Explainable Artificial Intelligence (XAI) is an umbrella term for a range of techniques, algorithms, and methods, which accompany outputs from Artificial Intelligence (AI) systems with explanations. It addresses the often undesired black-box nature of many AI systems, and subsequently allows users to understand, trust, and make informed decisions when using AI solutions [1]. 

Background

The rapidly growing adoption of AI technologies using opaque deep neural networks has prompted both academic and public interest in explainability. This issue appears in popular press, industry practices, regulations, as well as many recent papers published in AI and related disciplines. 

Figure 1 below shows the evolution of the number of total publications whose title, abstract or keywords refer to the field of XAI during the last years. Data was retrieved from Scopus® in 2019. We can see that the need for interpretable AI models grew over time, yet it has not been until 2017 when the interest in techniques to explain AI models (in green) has permeated throughout the research community [1]. It is possible one of the reasons for this was the introduction of “GDPR”, also known as the “General Data Protection Regulation” introduced in 2016 in the European Union (EU), which includes a “right to explanation”. 

Evolution of the number of publications referring to XAI

Figure 1: Evolution of the number of publications referring to XAI. Illustration from: https://doi.org/10.1016/j.inffus.2019.12.012

In Figure 1 we also see a gradually growing interest in interpretability. Explainability should not be confused with interpretability. The latter is about the extent to which one is able to predict what is going to happen, given a change in input or algorithmic parameters. It is about one’s ability to discern the mechanics without necessarily knowing why.  Meanwhile, explainability is the extent to which the internal mechanics of a machine or deep learning system can be explained in human terms [2]. However, the difference is subtle.
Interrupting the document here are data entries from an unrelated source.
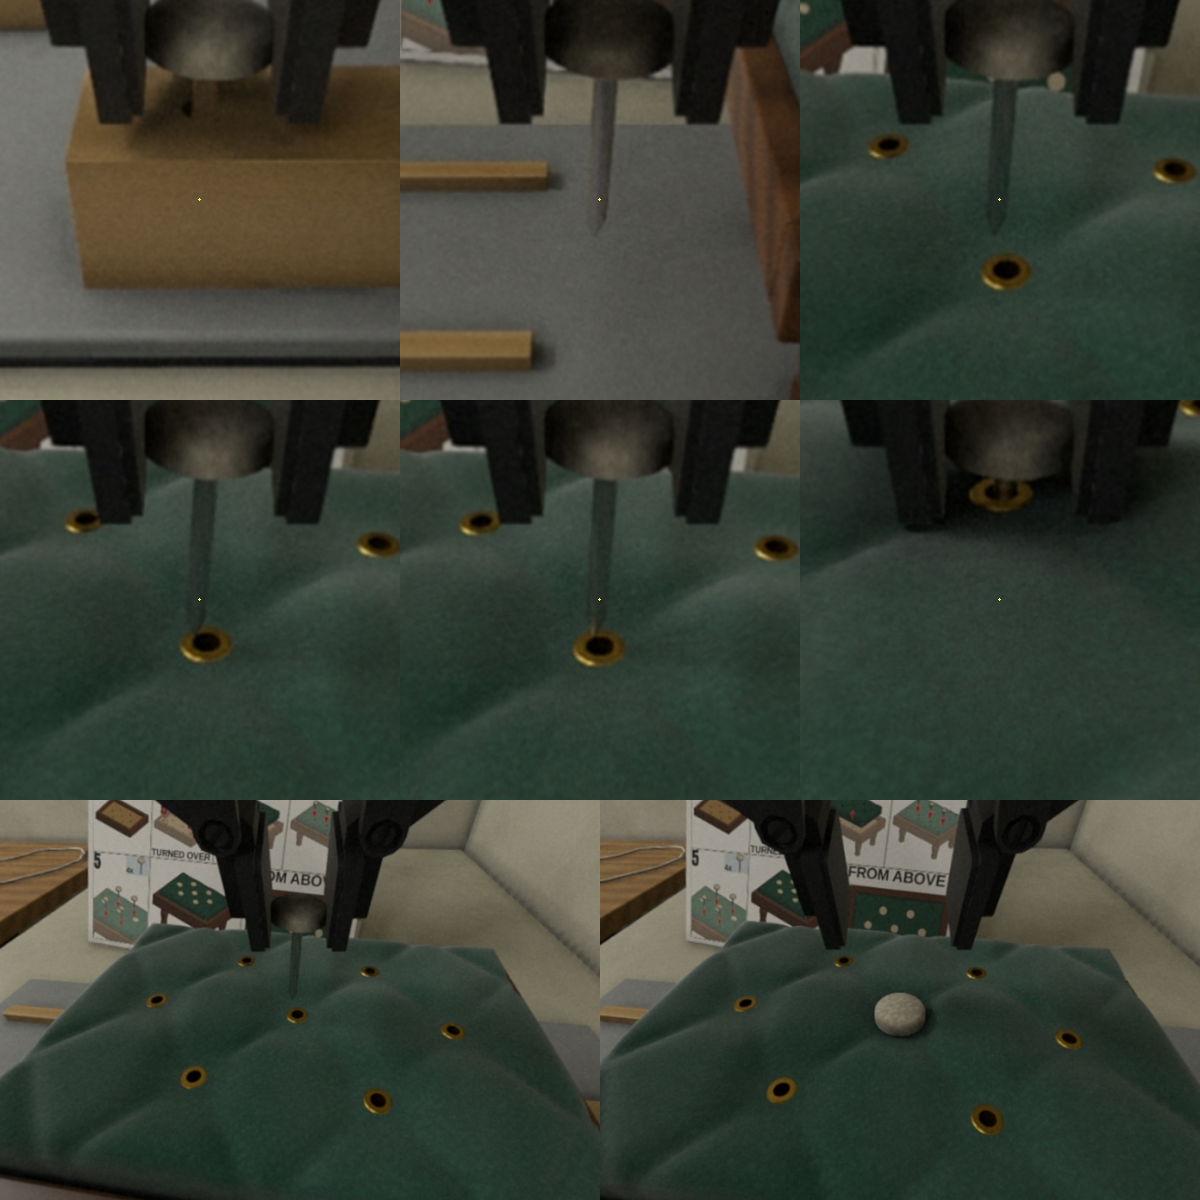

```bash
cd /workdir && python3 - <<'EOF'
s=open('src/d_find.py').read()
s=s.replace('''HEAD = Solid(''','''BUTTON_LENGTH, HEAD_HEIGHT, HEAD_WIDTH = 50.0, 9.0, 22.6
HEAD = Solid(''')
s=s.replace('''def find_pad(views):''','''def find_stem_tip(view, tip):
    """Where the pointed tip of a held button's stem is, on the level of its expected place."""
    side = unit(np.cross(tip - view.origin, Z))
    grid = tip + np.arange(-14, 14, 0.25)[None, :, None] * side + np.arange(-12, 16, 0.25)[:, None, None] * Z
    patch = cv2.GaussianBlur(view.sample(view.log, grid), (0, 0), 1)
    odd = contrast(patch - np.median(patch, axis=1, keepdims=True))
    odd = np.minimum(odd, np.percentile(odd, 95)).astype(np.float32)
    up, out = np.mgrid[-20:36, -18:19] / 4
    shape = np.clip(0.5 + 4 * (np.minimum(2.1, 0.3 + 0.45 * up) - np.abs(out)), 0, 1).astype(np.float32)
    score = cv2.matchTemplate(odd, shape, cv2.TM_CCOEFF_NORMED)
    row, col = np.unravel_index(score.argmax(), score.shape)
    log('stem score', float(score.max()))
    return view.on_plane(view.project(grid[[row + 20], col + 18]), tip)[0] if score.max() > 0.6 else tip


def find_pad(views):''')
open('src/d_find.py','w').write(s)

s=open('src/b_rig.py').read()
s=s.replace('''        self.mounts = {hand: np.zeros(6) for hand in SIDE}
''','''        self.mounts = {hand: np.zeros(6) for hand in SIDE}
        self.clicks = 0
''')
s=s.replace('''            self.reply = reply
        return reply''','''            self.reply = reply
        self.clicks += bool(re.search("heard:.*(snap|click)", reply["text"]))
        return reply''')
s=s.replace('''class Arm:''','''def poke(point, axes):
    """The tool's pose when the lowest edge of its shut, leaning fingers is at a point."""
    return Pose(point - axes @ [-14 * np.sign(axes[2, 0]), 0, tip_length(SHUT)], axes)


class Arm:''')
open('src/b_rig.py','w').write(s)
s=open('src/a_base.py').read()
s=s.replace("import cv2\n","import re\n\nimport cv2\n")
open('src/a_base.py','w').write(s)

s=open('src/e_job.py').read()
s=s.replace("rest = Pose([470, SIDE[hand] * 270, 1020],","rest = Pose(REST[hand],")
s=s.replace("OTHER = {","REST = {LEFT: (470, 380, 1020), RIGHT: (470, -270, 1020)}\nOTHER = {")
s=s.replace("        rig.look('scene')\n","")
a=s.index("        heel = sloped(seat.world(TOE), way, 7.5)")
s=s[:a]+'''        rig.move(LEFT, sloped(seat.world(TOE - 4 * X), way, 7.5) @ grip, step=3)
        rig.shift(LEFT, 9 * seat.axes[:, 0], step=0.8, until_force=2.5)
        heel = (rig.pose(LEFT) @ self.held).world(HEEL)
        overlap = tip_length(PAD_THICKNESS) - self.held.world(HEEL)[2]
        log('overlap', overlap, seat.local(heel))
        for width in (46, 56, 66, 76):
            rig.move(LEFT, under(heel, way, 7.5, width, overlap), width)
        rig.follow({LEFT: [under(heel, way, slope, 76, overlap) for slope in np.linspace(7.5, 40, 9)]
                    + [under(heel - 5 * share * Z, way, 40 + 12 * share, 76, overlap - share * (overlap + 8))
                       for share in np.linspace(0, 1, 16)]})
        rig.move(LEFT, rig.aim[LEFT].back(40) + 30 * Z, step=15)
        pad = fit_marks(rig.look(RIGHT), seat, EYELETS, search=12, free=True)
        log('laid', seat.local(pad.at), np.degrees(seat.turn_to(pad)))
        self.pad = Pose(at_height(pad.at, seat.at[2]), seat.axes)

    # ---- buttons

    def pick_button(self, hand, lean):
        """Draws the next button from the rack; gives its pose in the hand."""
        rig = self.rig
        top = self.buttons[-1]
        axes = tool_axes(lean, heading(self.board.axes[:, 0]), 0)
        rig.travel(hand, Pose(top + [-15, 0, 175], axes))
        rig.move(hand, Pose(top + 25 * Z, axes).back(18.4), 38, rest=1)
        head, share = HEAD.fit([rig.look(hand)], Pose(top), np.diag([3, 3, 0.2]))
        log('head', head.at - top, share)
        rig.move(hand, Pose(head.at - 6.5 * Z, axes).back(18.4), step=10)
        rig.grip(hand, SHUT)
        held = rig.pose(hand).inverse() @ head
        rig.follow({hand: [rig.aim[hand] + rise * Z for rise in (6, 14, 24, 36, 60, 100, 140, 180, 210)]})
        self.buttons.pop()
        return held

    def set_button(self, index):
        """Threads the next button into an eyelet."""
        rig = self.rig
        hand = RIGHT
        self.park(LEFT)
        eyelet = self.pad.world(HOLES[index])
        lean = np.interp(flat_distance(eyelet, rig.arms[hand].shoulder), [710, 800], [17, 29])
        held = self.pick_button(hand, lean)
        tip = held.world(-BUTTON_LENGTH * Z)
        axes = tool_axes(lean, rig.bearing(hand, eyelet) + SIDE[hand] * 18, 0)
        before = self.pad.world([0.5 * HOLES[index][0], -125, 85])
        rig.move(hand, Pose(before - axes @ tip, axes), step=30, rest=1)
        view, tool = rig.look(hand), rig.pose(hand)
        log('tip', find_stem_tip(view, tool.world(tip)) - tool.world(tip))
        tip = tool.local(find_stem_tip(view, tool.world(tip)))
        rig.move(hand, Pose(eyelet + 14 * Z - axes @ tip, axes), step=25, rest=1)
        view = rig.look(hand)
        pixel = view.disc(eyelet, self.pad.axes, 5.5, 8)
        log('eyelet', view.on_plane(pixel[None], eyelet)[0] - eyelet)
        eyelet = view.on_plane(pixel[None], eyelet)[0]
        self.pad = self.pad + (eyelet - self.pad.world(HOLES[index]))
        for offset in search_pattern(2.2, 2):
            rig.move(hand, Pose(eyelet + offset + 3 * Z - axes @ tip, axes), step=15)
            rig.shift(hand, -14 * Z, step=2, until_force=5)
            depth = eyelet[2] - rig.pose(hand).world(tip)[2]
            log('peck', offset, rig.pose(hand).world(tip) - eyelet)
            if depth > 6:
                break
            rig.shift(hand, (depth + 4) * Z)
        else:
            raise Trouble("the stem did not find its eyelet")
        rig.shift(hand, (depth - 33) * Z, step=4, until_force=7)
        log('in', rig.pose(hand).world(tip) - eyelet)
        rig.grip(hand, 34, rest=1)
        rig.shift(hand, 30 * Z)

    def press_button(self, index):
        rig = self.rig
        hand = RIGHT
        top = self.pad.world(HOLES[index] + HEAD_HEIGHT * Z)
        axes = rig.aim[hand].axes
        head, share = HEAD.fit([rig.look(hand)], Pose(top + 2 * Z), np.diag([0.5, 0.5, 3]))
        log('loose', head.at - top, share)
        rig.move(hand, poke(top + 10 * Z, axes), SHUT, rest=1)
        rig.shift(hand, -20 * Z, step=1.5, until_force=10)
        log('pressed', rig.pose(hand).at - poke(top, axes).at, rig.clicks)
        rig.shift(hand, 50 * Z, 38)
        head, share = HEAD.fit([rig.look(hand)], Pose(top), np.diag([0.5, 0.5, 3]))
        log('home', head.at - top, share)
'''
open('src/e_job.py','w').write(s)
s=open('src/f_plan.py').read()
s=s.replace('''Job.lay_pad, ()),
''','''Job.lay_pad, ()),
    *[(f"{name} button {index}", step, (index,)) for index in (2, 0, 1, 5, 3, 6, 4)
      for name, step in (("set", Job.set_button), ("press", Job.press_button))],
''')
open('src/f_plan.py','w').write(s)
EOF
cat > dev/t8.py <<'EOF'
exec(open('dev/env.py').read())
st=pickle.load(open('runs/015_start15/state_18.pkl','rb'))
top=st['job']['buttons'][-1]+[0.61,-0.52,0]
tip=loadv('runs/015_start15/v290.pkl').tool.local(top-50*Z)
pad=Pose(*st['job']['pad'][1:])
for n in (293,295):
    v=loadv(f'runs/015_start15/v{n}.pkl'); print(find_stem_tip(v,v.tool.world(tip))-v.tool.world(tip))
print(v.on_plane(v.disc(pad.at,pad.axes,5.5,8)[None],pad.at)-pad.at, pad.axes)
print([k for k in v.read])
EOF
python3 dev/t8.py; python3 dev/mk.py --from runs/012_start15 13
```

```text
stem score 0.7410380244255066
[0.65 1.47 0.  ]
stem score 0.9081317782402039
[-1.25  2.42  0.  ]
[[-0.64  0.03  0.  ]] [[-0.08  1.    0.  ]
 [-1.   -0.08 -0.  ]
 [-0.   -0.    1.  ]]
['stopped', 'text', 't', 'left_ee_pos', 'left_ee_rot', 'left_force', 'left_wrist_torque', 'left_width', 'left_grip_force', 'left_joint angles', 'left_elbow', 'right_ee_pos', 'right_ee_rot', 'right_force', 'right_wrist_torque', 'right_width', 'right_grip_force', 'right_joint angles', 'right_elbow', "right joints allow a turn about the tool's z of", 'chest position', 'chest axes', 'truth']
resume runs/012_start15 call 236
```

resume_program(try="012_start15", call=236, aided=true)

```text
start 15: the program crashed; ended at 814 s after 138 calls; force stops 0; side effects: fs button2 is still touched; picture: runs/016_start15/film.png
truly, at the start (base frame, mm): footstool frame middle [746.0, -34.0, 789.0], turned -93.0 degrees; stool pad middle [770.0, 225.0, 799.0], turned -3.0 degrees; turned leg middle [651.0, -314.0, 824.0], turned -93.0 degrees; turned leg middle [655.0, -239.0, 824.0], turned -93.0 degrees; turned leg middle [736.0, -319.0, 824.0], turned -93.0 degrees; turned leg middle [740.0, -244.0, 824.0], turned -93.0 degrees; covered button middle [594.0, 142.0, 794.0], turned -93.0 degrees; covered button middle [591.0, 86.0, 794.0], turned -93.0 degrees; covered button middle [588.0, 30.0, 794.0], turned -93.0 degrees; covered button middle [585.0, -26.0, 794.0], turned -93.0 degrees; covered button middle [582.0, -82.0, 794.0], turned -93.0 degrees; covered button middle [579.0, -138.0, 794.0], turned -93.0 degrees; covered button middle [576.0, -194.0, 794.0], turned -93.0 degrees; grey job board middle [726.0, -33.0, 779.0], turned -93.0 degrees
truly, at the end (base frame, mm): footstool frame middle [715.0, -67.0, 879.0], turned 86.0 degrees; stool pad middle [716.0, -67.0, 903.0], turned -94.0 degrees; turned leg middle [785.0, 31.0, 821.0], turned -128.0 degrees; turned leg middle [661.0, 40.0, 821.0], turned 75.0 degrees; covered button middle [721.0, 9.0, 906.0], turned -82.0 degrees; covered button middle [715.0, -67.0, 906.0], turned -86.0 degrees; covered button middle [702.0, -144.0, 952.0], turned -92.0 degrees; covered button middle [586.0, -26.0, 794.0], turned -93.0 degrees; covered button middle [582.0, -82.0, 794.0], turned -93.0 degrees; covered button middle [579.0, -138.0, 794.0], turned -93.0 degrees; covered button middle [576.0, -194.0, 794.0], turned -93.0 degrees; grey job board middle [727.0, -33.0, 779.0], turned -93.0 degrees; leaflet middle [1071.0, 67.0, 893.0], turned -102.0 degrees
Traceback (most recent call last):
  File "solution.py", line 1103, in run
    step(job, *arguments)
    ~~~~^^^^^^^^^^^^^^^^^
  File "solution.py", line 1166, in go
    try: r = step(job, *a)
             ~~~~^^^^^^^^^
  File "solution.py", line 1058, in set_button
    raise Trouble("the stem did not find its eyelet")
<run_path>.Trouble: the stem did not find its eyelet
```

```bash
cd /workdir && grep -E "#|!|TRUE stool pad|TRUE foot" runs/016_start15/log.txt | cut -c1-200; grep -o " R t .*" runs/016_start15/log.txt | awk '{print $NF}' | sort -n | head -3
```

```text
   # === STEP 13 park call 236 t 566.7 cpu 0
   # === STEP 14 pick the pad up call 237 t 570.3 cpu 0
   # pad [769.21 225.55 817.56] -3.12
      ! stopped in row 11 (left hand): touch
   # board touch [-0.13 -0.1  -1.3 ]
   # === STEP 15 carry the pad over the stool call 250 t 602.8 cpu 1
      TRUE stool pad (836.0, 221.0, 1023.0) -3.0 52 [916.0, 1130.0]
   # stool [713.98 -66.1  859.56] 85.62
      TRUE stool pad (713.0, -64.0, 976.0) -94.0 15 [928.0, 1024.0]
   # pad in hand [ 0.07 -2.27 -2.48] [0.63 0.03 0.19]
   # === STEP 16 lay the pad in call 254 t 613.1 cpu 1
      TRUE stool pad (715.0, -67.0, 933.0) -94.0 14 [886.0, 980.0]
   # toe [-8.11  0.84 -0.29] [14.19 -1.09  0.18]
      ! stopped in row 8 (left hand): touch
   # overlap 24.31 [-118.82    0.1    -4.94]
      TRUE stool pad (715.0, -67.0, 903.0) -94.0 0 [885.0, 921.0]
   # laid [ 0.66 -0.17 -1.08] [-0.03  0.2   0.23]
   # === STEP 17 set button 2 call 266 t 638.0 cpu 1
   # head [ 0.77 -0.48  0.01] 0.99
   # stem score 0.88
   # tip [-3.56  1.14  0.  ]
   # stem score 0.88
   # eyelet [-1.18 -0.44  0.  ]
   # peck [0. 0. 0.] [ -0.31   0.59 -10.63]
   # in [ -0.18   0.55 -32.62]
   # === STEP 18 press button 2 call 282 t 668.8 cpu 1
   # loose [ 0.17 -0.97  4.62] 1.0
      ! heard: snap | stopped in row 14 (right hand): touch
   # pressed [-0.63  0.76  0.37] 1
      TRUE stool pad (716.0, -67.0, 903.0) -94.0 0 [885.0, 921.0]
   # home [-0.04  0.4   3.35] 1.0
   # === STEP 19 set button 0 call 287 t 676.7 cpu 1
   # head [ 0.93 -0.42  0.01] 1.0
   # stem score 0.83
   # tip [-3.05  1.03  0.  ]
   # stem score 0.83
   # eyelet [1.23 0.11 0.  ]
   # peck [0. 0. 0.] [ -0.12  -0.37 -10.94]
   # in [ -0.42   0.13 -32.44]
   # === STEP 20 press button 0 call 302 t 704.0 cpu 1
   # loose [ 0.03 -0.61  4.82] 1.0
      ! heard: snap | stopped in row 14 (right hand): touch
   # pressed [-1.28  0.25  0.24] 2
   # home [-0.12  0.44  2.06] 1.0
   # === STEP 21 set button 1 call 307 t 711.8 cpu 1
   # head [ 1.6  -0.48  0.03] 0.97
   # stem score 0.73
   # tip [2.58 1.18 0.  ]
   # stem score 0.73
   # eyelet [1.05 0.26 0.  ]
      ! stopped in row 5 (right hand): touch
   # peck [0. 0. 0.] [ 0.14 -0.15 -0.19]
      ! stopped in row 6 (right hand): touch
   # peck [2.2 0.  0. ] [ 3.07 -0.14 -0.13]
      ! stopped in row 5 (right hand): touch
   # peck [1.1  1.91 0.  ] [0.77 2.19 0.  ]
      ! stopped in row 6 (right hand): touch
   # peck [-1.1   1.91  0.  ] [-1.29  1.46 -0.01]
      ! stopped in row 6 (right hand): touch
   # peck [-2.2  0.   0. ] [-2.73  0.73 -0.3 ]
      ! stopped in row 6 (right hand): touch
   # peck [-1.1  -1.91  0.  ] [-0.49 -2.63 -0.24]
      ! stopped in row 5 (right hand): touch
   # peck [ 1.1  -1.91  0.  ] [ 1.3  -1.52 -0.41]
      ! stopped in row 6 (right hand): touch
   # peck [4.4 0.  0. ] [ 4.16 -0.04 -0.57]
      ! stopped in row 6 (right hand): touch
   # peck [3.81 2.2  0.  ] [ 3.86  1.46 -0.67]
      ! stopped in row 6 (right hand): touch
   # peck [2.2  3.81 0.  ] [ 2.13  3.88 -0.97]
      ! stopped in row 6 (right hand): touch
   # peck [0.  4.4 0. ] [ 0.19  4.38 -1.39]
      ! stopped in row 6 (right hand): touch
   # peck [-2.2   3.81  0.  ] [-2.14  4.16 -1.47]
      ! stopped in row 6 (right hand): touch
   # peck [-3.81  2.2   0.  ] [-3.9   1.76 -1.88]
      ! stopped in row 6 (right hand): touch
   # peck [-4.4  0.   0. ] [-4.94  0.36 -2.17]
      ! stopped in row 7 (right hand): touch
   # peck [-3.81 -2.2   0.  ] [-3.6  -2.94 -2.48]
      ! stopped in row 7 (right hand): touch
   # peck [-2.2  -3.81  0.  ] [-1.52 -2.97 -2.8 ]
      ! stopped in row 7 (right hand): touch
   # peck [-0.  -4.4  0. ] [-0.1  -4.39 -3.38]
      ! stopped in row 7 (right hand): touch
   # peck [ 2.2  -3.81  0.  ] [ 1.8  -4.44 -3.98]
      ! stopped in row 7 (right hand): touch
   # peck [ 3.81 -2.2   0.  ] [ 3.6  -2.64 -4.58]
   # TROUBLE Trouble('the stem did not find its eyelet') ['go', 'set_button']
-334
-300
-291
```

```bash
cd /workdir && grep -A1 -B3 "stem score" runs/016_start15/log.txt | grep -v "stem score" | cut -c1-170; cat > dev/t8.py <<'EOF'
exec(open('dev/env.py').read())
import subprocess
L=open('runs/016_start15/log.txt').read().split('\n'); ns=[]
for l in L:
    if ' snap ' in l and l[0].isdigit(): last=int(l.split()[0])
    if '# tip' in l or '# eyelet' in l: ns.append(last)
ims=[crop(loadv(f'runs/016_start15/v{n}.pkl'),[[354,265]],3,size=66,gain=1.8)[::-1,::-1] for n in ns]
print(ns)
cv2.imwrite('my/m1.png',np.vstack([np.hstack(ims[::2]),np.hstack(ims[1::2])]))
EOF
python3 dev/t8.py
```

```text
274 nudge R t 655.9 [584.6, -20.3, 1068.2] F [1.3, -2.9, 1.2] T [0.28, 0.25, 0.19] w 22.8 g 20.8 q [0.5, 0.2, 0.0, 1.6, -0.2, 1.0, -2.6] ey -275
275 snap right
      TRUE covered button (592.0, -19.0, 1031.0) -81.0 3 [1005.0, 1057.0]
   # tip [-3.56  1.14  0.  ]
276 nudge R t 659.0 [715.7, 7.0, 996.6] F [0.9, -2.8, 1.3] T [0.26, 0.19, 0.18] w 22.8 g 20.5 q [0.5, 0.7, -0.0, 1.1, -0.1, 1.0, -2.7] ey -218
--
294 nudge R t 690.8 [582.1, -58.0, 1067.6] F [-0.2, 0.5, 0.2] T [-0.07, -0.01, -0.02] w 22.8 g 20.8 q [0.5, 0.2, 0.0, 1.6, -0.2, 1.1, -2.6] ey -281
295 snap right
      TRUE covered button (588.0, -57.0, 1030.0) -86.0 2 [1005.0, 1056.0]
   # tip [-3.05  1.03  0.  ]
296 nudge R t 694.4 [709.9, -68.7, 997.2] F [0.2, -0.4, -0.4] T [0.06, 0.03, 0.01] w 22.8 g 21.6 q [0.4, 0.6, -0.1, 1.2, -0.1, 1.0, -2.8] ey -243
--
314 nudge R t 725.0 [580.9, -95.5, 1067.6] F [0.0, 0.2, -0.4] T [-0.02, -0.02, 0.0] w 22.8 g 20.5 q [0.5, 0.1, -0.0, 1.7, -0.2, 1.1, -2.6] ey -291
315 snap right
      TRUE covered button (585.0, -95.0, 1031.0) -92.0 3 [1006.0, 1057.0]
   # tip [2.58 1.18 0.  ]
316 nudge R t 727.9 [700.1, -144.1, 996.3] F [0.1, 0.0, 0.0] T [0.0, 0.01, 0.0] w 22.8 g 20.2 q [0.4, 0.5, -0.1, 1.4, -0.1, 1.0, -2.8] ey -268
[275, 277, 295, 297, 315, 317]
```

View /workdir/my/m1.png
We will stay focused on explainability for the rest of this article, but to learn more about interpretability see this resource.  

XAI for whom?

The purpose of explainability in AI models can vary greatly based on the audience. Generally, five main audience types can be identified: domain experts and users of the model, interacting with its outputs directly, users affected by model’s decisions, regulatory entities, creators of the model – data scientists, product owners and others, managers and executive board members [1]. See Figure 2 below to learn more about the different explainability needs of some of these audiences.

Explanation for Whom?

Figure 2: Explanation for Whom?

For example, the purpose of having explainability for the users of the model is to trust the model, while users affected by model decisions could benefit from explainability by understanding their situation better, verify whether the decisions were fair. Since these audiences have different goals, this means that an explanation that may be considered as good by one type of audience may not be sufficient for another.
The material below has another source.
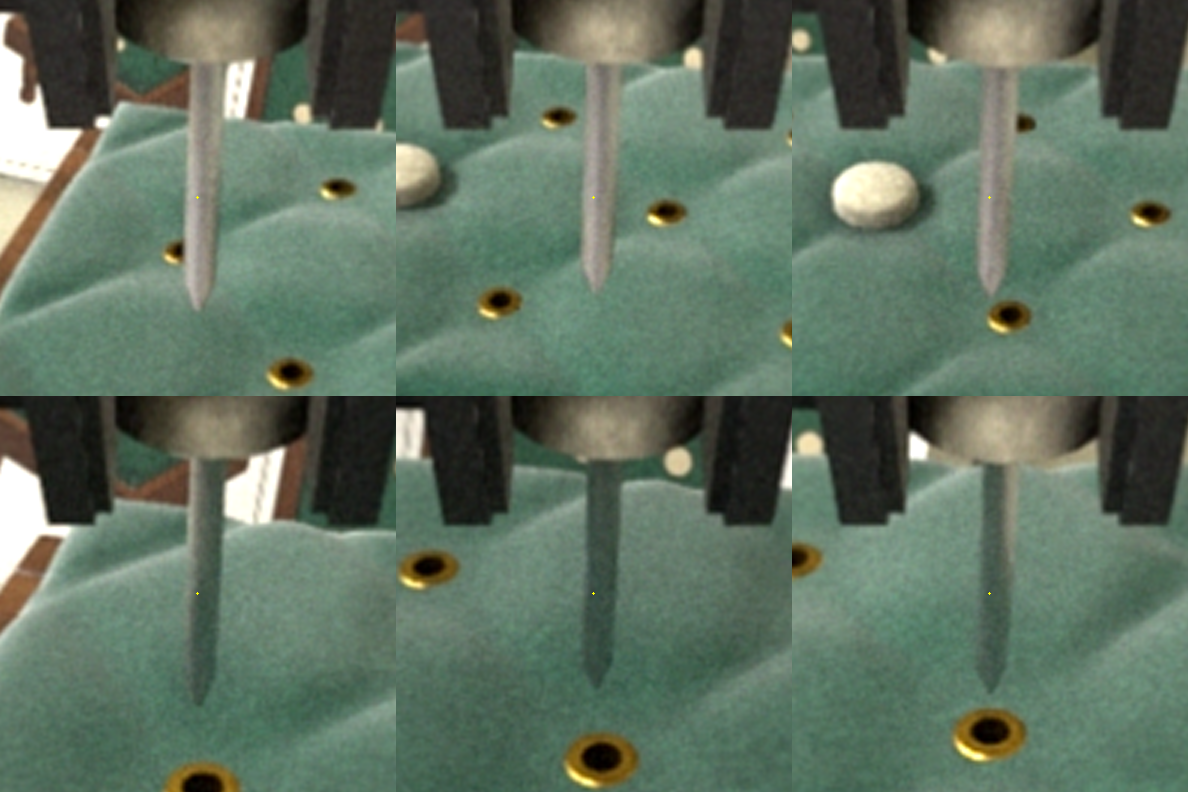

Model specific and model agnostic XAI

Generally, it can be said that there are two main approaches to developing interpretable models. One approach is to create simple, clear models instead of black-box systems.  for instance from a decision tree you can easily extract decision rules. However, this is not always possible and sometimes more complex AI models are needed. Thus, the second approach is to provide post-hoc explanations for more complex or even entirely black-box models. The latter approach typically uses model-agnostic explainability methods which can be used for any machine learning model, from support vector machines to neural networks [3]. Model agnostic methods currently available include Partial Dependence Plots (PDPs), Individual Conditional Expectation (ICE) plots, global surrogate models, Shapley Additive Explanations (SHAP) and Local Interpretable Model-agnostic Explanations (LIME) [4,5]. 

For example, LIME helps to make the model’s predictions individually comprehensible. The method explains the classifier for a specific single instance. It manipulates the input data and creates a series of artificial data containing only a part of the original attributes. In the case of text data, different versions of the original text are created, in which a certain number of different, randomly selected words are removed. This new artificial data is then classified into different categories. Thus, through the absence or presence of specific keywords, we can see their influence on the classification of the selected text. In principle, the LIME method is compatible with many different classifiers and can be used with text, image and tabular data. It is possible to apply the same pattern to image classification, where the artificial data does not contain a part of the original words, but image sections (pixels) of an image [5].

eft: Probabilities of the prediction. We expect the classifier to predict atheism.  Middle and right: words that influenced the classifier’s prediction are highlighted.

Figure 3. Left: Probabilities of the prediction. We expect the classifier to predict atheism.  Middle and right: words that influenced the classifier’s prediction are highlighted. Image taken from: https://github.com/marcotcr/lime 

Attention 

Some black box models are not so black box anymore. In 2016, came out the first article that introduced a mechanism to allow a model to automatically (soft-)search for parts of a source sentence that are relevant to predicting a target word [6]. Then in 2017 followed the article Attention is All You Need [7], which introduced the attention mechanism and transformer models. There could be different ways to classify attention types, but two main ones are additive and dot product attention [8].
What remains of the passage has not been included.